This evening, at 6 pm, I will be paying my respects to the great Marvin Chirelstein by attending a memorial service in his honor that will be held at Columbia Law School. Details are available here.
Last February, I included some Chirelstein reminiscences here. The comments on this post that several friends left are also worth checking - they contain more stories about him.
More Chirelstein stories are available at the Columbia website here. Here are just a few of the most amusing bits:
One former Chirelstein student writes: I loved Chirelstein’s war stories, and his dry, oddball, self-effacing humor so much, I started jotting down his quotable quotes. Here are a few that folks may appreciate. On the first day of class: “Lectures stink, if you ask me. On the other hand, answering student questions takes a lot of work. It is far easier to fill an hour with babble, than answering your questions – which will be ill expressed.” On an opinion by Justice Stone: “Did Justice Stone write this opinion – he’s one of our boys, isn’t he? And we’re proud of him. Are we? I am. Whoever he was. Oh, there are portraits of him in the law school. Let’s adjourn and go look at his portraits. Handsome man that he was.” On an opinion by Justice Cardozo: “Cardozo’s language always makes me think of an overstuffed sofa. . . Unfortunately, Justice Cardozo's opinion contains so much soggy philosophy that its main thesis is difficult to locate. On his lecture: “Can you follow this lecture? I don't know how.” Reciting a problem in the casebook: “I can’t bring myself to recite it - it is so boring.” On the assignment: “Read these opinions with your eyes half-closed.” In response to a student question: “That’s the answer to your question. Don't ask anything further. Stifle your curiosity.” “This is what you have to know if you want to be a partner in the tax and estates department [chuckles] Pretty exciting life.” “You know what your trouble is? You don't smoke.” On a chart illustrating the operation of tax law: “My grandchild made this chart, which proves that Quintilian was right that a full deduction is the same as no tax on gain.” “As Leonidas said at the Battle of Marathon - the tax benefits are deferrable”

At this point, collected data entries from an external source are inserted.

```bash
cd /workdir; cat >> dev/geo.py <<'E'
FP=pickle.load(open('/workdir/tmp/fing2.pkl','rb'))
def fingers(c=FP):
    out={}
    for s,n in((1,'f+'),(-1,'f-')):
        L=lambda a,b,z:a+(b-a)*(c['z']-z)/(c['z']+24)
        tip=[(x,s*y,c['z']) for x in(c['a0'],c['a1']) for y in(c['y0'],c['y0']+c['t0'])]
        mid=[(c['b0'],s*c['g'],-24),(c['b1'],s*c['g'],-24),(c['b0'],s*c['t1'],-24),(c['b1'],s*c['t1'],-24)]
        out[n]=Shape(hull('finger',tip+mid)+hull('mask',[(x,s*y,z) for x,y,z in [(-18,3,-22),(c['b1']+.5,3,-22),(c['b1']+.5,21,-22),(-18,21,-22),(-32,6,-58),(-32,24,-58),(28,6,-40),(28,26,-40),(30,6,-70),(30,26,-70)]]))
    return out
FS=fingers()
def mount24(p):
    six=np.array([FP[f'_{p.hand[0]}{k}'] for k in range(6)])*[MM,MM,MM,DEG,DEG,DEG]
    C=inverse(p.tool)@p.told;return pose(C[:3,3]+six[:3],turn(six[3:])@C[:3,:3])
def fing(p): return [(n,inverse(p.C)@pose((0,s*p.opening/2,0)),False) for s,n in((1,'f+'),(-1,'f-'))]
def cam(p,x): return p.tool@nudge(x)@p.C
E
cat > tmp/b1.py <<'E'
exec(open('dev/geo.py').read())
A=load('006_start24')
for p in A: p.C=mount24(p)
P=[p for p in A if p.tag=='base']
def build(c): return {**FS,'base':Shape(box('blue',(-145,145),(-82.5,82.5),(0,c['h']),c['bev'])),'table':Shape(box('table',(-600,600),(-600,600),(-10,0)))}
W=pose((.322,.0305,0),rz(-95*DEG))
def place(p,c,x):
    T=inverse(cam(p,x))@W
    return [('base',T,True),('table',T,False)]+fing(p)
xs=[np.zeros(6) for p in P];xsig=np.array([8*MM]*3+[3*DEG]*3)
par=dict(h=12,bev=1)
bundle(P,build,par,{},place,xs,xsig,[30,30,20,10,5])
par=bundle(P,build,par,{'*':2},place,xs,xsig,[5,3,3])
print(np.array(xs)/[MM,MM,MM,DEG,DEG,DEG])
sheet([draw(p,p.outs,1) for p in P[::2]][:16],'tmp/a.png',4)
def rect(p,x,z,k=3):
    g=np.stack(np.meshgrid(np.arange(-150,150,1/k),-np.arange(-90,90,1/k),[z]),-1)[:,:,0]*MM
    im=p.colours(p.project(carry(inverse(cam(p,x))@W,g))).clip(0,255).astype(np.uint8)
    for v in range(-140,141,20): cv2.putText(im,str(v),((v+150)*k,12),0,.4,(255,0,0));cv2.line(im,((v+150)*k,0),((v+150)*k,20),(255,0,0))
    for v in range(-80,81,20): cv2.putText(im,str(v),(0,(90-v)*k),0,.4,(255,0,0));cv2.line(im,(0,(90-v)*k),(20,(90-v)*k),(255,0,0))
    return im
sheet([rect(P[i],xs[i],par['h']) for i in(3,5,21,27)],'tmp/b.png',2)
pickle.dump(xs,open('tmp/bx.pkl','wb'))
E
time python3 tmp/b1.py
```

Another writes: You had the feeling he had just come from a smoke-filled boardroom where he was smoking a cigar and advising world leaders. It always seemed he was only sharing half of his wisecracks and secretly chuckling to himself at the rest while he weighed how much of his wit to share with the world. If I may add some quotes, which I still remember after 17 years... On the first day of class in 1997, "Welcome to law school. You are now middle-aged." On a complicated contract dispute between 2 parties: "Aren't you kind of starting to hate them both, Mr. Adams...?" On a contract case: "They had more printing machines than you could count in a week." On a litigant who had secretly obtained legal counsel, "Now this guy's been talking to a lawyer...can't you smell it?"
A third, who also had him for contracts, quotes him as saying: "Haven't you noticed that all these cases -- the pregnant cow, the tack in the blueberry pie -- all these cases have this dreamlike quality to them? It's like you're walking down the street and all the buildings are upside down but somehow that doesn't seem strange. Or you're underwater and yet you're breathing just as though it was the most natural thing in the world. In each of these cases there is something that is out of order and yet, you don't notice it. That's really all this course is about. There's not much to it really."
(What a contrast between this last one and the pomposity of, say, Professor Kingsfield in The Paper Chase - also a contracts teacher, but rather a more presumptuous one, not to mention lucky (if we ignore that he is a fictional character) to have predated the law and economics / law and other X, Y, or Z revolution that swept away the Kingsfieldian world, and yet that Chirelstein precociously understood and anticipated.)